I became a member of the School’s family less than two years ago and in less than a month, I will be leaving for college. Over the course of my short but eventful 18 years, I have switched schools seven times. The 8th switch will come later in August. I have attended a montessori school, a catholic school, a charter school, a boarding school, a private for profit, and private non-profits. Collectively, they represent a wide range of admissions processes. But of all the schools my admissions profile has passed through, the School’s administration and student body as a whole placed the highest value on diversity. Diversity, along with citizenship and scholarship, is even on the school crest. Any school’s diversity can be traced back to one place: its Admissions office.

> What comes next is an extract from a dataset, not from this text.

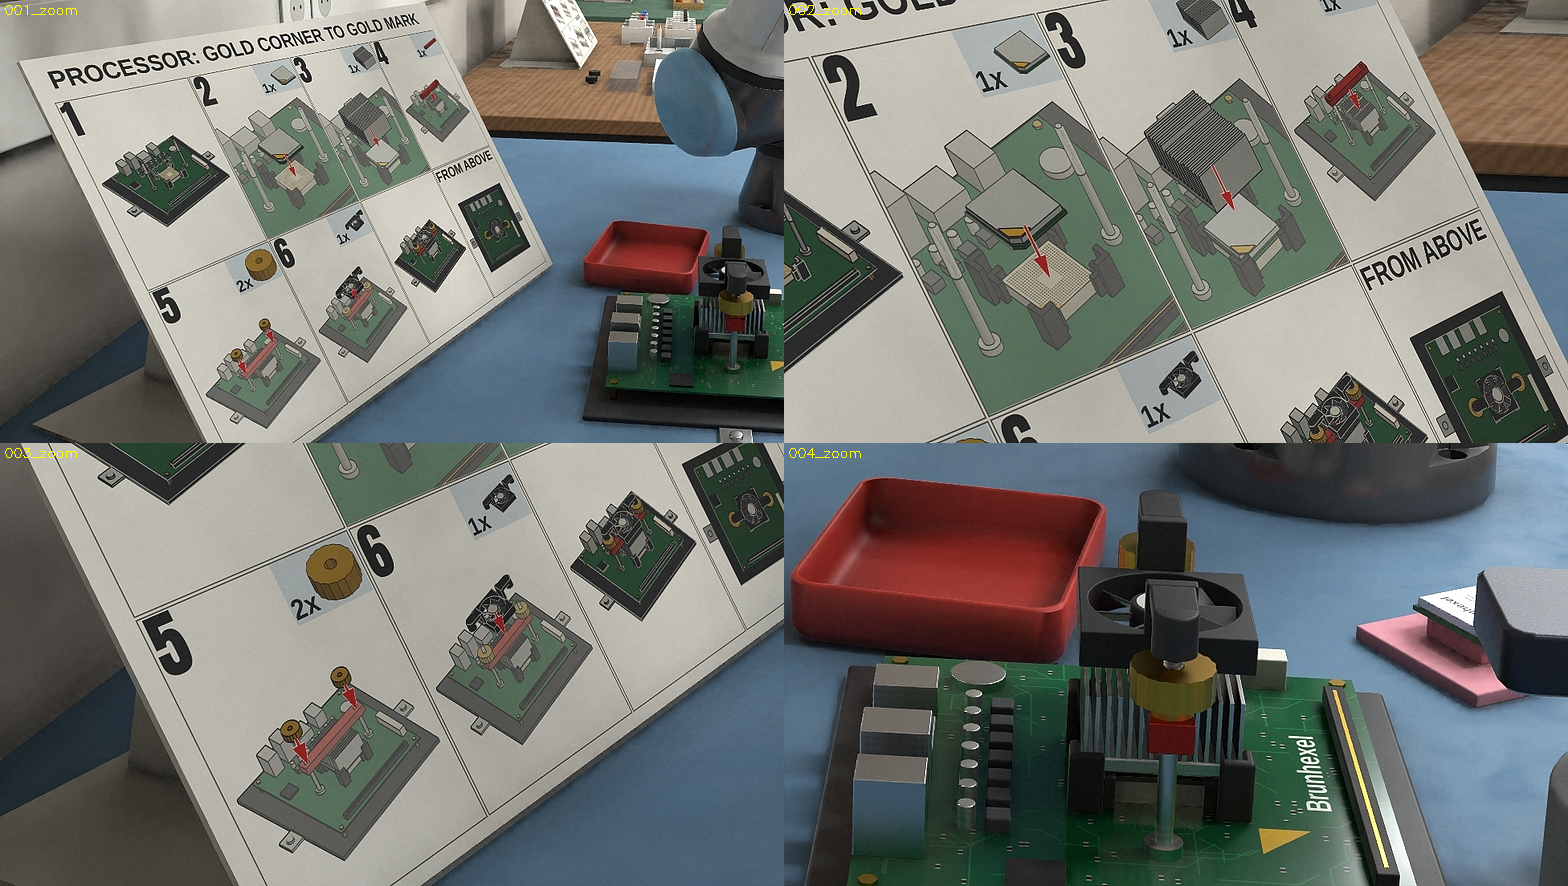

I first met Christian Donovan, the head of Admissions at the School, two years ago when I first came to campus for an interview and tour. Mr. Donovan, like me, is originally from the east coast. He was the head of Admissions for the George School in Newtown, PA before leaving for the School a few years ago. I have been fortunate enough to have had him as my advisor as a student.

Donovan and his Admissions team are essentially student curators. Beyond the quick facts on the school website’s about page, how does the School’s admissions team approach diversity?

I first wanted to know what he would say to a parent or prospective student about diversity. Donovan loves the fact that diversity is such an integral part of each student’s experience. He noted that because the School is in Oakland, it already has diversity built into its applicant pool, which consists of students who represent varying family styles, races, religions, and learning styles.

We also had the chance to talk about his old job at the George School. The George School had a large push in the 70s for socioeconomic diversity. Despite having only about half as many students as the School does, George School has nearly double our five million dollar financial aid budget. Donovan was quick to point out that the School still has the largest financial aid budget in the Bay Area. He noted, “It’s hard to compare. In some ways I think Head-Royce is ahead of some of those schools I saw, including George School, and in some ways not.” Donovan continued, “Purely from a numbers point of view, Head Royce’s diversity, in terms of race and ethnicity, is much higher than George School’s was even though George made a huge commitment to diversity race and ethnicity. That to me has everything to do with geographic location.” Donovan also mentioned how excited he was to be involved in the school’s strategic plan. Assessing the the financial model of the school is giving him and other administrative officers the chance to air ideas of what an ideal socioeconomic balance of the School would look like.

I wanted to know why he personally valued having a diverse school. Acknowledging the fact that every member of the School’s community could value diversity differently, Donovan offered his personal opinion“Having a diverse community of people just makes life more interesting, and I want to work at a place that is interesting…creating a community where you experience diversity before they go off to college or into the workforce is super valuable for our students.”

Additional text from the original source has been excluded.